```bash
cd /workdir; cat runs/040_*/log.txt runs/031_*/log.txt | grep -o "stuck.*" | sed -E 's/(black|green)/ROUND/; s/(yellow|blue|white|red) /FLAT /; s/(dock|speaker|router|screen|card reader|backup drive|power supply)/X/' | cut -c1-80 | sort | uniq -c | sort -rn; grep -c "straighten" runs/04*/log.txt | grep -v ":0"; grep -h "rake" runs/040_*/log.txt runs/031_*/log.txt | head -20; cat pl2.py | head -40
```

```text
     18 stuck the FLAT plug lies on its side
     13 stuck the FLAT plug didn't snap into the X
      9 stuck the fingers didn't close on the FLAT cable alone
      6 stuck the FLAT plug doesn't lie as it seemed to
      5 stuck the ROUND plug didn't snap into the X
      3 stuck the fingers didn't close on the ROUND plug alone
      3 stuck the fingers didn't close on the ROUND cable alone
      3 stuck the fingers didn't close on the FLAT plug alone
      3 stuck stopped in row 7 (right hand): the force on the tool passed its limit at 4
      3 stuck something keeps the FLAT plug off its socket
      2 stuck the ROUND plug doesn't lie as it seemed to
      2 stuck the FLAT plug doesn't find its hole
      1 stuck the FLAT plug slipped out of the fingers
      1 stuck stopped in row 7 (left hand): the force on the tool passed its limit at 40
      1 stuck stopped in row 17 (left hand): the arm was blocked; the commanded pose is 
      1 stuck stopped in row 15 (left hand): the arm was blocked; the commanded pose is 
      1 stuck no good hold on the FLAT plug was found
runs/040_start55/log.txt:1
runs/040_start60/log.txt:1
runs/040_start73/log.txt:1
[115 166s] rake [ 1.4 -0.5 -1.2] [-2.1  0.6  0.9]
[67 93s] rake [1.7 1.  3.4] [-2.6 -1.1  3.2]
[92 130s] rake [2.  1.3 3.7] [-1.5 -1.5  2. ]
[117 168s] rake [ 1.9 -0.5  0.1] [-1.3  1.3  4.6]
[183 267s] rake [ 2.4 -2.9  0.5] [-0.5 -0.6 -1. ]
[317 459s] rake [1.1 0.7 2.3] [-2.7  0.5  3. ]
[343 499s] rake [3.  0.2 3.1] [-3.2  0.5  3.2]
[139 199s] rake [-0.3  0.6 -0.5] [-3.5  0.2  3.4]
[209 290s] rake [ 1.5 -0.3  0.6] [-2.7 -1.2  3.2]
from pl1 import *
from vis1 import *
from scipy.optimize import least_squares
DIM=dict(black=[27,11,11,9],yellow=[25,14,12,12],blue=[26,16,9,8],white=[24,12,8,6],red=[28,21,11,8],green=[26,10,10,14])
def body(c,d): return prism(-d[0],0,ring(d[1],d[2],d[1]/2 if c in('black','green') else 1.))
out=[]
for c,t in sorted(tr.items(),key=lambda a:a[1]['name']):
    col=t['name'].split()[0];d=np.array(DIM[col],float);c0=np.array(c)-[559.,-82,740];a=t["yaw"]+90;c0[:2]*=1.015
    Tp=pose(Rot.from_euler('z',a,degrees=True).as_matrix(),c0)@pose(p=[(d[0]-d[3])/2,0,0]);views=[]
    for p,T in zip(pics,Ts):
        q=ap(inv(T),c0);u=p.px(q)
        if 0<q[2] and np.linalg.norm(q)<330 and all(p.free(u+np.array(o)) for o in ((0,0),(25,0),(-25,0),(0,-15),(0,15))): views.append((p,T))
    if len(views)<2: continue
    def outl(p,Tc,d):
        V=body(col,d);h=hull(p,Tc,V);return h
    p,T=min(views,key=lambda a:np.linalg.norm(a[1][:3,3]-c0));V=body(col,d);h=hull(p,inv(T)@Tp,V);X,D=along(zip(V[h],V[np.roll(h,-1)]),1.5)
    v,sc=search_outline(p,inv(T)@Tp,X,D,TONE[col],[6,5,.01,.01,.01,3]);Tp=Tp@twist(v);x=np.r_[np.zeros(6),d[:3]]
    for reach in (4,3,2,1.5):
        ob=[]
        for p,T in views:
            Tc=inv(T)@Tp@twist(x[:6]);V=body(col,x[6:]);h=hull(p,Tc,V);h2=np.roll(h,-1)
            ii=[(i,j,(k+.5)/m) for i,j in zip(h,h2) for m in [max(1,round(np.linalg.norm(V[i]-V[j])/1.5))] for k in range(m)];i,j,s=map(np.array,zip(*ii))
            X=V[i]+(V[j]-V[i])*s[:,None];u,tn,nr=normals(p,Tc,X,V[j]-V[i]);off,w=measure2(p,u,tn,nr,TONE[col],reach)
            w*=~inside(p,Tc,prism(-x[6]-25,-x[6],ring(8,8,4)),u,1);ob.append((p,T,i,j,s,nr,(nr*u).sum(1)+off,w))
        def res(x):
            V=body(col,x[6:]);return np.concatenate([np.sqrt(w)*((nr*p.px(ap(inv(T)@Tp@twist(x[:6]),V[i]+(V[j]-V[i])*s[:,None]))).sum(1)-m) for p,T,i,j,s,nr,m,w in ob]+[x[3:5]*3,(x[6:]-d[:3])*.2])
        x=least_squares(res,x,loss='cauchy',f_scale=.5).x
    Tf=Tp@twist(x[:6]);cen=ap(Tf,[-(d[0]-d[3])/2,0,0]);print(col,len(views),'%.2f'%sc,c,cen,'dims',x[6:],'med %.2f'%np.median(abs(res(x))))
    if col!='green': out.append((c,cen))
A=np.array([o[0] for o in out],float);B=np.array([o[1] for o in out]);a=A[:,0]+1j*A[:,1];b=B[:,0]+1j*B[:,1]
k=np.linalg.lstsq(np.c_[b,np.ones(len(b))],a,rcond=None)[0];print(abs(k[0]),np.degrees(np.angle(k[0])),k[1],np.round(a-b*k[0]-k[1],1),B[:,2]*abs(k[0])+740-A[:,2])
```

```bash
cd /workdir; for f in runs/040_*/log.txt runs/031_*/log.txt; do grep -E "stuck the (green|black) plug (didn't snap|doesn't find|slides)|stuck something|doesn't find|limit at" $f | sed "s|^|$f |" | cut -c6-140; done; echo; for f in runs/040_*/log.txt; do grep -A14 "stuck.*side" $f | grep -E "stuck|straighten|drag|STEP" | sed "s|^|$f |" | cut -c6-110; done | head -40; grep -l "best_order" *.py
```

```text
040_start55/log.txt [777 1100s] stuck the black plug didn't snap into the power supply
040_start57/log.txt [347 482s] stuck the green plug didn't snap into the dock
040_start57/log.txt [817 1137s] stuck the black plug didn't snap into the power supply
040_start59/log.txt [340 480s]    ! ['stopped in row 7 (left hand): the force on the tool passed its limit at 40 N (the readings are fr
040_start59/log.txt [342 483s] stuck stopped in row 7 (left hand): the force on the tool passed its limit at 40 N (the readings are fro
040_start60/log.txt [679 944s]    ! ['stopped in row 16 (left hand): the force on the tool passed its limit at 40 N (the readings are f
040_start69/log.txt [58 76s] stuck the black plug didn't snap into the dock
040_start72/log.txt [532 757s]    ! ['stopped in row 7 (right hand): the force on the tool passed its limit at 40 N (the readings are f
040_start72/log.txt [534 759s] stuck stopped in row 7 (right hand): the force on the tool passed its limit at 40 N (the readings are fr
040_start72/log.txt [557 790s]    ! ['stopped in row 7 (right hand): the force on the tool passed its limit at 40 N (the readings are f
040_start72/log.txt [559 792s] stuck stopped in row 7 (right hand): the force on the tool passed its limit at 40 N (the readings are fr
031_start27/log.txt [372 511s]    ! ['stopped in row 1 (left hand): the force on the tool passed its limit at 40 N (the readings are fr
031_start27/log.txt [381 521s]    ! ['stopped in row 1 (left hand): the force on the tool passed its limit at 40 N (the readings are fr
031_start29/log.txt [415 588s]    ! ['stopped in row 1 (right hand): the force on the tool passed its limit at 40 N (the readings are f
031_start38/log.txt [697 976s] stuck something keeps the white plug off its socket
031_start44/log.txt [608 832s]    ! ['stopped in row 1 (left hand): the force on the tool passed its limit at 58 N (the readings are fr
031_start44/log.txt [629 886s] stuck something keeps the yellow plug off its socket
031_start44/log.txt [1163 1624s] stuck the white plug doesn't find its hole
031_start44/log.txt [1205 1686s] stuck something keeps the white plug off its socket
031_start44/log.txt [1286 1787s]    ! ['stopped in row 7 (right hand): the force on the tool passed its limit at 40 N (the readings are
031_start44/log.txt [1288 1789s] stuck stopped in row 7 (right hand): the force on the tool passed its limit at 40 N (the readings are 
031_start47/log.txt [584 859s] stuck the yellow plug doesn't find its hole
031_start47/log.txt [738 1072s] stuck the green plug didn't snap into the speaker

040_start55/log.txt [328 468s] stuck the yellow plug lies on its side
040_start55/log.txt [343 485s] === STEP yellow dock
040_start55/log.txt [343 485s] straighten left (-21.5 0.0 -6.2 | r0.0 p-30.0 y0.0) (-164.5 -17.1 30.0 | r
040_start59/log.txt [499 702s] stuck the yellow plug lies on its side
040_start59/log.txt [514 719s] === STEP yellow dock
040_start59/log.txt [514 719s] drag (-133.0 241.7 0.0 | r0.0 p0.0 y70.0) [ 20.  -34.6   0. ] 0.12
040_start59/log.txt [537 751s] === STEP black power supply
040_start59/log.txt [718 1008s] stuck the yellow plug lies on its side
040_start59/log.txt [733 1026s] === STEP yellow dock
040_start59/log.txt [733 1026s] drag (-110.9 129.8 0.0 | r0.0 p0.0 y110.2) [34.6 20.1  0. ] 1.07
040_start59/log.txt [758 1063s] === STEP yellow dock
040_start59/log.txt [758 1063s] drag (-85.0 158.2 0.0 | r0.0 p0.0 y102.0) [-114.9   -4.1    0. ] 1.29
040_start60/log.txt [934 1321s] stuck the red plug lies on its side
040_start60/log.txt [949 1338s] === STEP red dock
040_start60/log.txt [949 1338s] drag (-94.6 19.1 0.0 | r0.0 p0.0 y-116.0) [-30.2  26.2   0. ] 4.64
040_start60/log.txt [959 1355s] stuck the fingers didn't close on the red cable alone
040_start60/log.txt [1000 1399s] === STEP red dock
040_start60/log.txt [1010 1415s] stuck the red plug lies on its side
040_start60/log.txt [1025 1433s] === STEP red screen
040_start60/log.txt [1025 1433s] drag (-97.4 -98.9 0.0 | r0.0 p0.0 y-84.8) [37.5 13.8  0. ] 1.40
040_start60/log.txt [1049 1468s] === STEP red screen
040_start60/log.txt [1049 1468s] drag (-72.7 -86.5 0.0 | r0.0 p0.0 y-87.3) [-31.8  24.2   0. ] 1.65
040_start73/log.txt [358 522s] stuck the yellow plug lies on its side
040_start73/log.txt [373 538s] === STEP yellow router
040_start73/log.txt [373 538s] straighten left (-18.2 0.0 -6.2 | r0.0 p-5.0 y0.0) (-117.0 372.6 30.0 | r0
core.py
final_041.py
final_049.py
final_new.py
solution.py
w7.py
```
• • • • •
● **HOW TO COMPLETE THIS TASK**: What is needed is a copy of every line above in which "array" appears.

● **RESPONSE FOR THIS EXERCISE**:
    col=t['name'].split()[0];d=np.array(DIM[col],float);c0=np.array(c)-[559.,-82,740];a=t["yaw"]+90;c0[:2]*=1.015
        if 0<q[2] and np.linalg.norm(q)<330 and all(p.free(u+np.array(o)) for o in ((0,0),(25,0),(-25,0),(0,-15),(0,15))): views.append((p,T))
            ii=[(i,j,(k+.5)/m) for i,j in zip(h,h2) for m in [max(1,round(np.linalg.norm(V[i]-V[j])/1.5))] for k in range(m)];i,j,s=map(np.array,zip(*ii))
A=np.array([o[0] for o in out],float);B=np.array([o[1] for o in out]);a=A[:,0]+1j*A[:,1];b=B[:,0]+1j*B[:,1]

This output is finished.